Human and toxicological studies have provided evidence that air pollution induces brain toxicity68,69,70. Increased oxidative stress, inflammation, mitochondrial dysfunction, microglial activation, disturbance of protein homeostasis, and ultimately neuronal death often postulate and concomitantly coincide with the main mechanisms of air pollution-related neurodegenerative processes71. Further investigations are needed to understand the biological impact of air pollution on various types of neurodegeneration.

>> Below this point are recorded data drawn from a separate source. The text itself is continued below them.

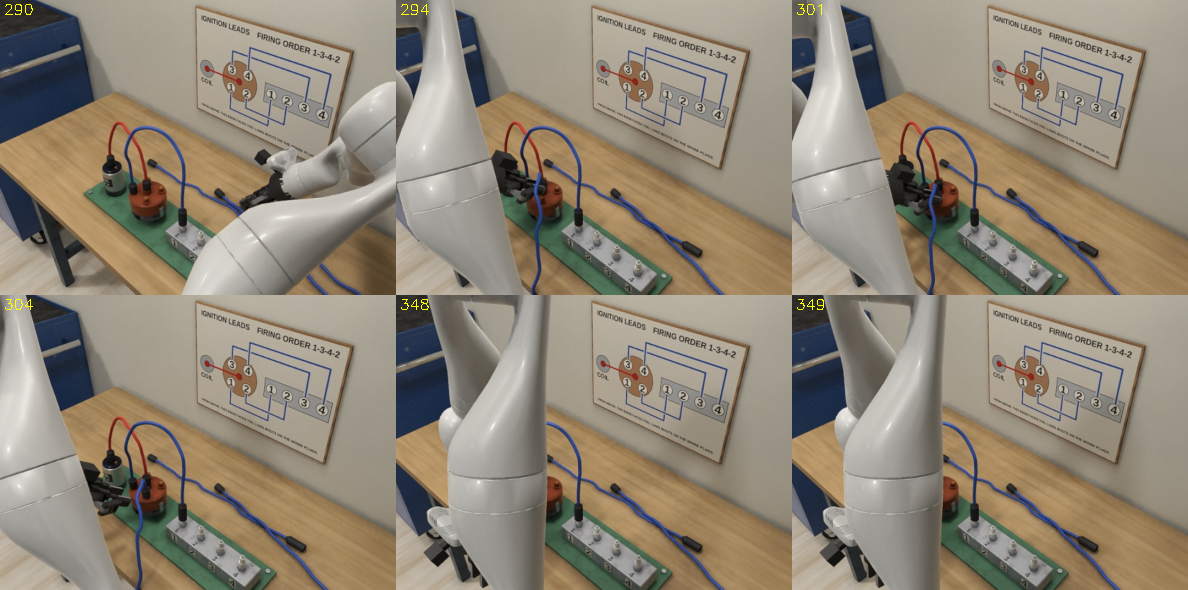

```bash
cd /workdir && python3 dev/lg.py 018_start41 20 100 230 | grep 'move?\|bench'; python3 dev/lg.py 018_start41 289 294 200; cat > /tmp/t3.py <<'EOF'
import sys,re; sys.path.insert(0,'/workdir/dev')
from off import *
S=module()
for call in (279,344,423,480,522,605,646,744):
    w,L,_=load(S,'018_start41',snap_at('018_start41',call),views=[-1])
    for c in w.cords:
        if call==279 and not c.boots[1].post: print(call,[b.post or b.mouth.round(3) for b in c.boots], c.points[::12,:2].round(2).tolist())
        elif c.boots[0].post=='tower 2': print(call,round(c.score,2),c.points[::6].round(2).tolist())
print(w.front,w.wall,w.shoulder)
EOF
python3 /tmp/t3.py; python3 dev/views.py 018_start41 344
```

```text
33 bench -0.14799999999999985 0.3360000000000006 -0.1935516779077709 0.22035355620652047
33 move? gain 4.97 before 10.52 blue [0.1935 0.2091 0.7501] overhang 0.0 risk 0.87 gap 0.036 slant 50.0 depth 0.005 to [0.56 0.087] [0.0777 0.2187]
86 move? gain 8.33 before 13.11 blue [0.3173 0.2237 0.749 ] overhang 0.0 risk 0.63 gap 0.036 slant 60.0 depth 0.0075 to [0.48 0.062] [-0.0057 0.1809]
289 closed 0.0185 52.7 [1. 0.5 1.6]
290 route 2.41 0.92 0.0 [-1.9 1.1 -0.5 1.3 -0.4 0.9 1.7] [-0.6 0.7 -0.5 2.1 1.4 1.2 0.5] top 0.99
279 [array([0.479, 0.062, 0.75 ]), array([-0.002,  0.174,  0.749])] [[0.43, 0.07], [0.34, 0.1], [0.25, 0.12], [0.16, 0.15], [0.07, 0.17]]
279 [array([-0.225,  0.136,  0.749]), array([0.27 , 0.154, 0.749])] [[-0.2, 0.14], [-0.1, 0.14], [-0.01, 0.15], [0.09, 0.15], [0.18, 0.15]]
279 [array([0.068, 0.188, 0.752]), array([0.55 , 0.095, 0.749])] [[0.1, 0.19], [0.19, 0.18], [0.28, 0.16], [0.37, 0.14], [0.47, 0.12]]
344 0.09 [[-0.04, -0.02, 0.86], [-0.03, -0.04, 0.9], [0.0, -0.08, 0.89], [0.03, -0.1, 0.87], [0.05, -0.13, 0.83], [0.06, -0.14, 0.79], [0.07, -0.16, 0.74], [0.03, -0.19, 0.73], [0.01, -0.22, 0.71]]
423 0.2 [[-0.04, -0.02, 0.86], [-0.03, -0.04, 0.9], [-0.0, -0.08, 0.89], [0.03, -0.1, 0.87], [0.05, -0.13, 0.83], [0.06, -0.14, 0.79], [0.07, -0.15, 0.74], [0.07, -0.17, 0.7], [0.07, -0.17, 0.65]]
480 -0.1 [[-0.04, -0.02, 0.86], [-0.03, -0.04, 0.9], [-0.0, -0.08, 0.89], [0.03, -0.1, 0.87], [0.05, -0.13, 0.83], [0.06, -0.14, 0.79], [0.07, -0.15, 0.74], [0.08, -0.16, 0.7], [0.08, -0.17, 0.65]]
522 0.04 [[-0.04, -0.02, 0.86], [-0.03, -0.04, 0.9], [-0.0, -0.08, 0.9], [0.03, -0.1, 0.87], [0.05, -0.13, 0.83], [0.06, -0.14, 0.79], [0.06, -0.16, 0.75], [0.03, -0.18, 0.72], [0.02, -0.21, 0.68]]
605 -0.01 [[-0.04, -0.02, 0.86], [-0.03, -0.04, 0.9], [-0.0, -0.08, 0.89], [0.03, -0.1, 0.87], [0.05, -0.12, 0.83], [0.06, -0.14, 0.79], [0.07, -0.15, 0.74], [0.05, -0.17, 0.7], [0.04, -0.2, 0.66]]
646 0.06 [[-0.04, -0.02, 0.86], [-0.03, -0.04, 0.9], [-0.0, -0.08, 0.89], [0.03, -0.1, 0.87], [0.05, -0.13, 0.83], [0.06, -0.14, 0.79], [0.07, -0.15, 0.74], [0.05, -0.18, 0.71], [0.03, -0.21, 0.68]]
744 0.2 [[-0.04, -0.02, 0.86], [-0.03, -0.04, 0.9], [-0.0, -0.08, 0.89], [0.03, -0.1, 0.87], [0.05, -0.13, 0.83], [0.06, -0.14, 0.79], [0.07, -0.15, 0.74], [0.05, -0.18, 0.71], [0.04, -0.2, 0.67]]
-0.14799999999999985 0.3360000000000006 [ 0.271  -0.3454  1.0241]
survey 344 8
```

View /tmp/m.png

In such an era of abundant data, these data resources hide anonymous information or undiscovered principles. It is necessary to mine valuable information from these data, extract naturally encoded knowledge and intelligence, and understand the black box behind AI. Once these relevant characteristic factors have been identified, scientists can fully support their decision-making with interpretable and visible patterns, thus taking responsibility for decision-making. For researchers in the healthcare industry, this will connect their diagnostic decisions to an intricate set of responsibilities and consequential legitimacy.

ML methods are hypothesis-free and can be applied to different kinds of data, such as nonlinear or nonnormal data. These methods can be easily applied without having prior knowledge of the data shape. ML methods are not like traditional statistical methods that require careful model assumptions of data normality and feature independence. Thus, ML methods are more attractive for analyzing real-world datasets. Traditional statistical approaches, such as Cox regression, are limited in the number of features that can be included in a single model. ML methods can handle high-dimensional data that the Cox model does not72. In the future, other ML or deep learning methods should be considered. Ensemble methods that combine traditional statistical methods and ML approaches should be considered in future studies. Feature selection with ML methods can be applied first to identify the relevant risk factors in dementia prediction. More relevant features should be considered in the model to make ML methods more accurate. In addition to the supervised method, unsupervised clustering methods can be used to group patients with similar characteristics. For different groups of patients, we can further explore diverse predictive risk features.

The strengths of this study include the large national cohort random sample, over an 18-year observation period, and the novel method used. There were, however, several limitations in this study. First, although we adjusted for potential confounders, unrecognized confounders may have affected the results. Data on risk factors for dementia, such as smoking, alcohol intake, diet and exercise, were not present in our claims database, which prevented us from further exploring the potential effects of these variables. Second, dementia is a neurodegenerative disease that has a long insidious onset, which might have started long before being diagnosed. In this study, we used a rigorous definition of claim-based diagnosis. This may have led to covariate measurement misclassification. Third, given that PM2.5 is a heterogeneous mixture from multiple sources, the results are not generalizable to areas with different pollutant constituents and particle sources. Fourth, exposure misclassification is a common concern in environmental epidemiology. We did not have individual exposure data, which may have resulted in differential measurement errors. However, using modeled pollution from temporally resolved daily pollutant outputs at a fine spatial resolution, rather than monitored pollution data, may provide a more accurate exposure–response relationship and thereby substantially reduce the likelihood of exposure misclassification. Fifth, the associations of PM2.5 exposure with dementia subtypes were not examined in this study.

Conclusion

This national cohort study of data collected over an 18-year period provides supporting evidence that long-term particulate air pollution exposure is associated with increased dementia risk in Taiwan. The ML with RF method appears to be an acceptable approach to exploring associations between air pollutant exposure and disease. The results highlight the potential value of expanding the use of ML in environmental epidemiological practice.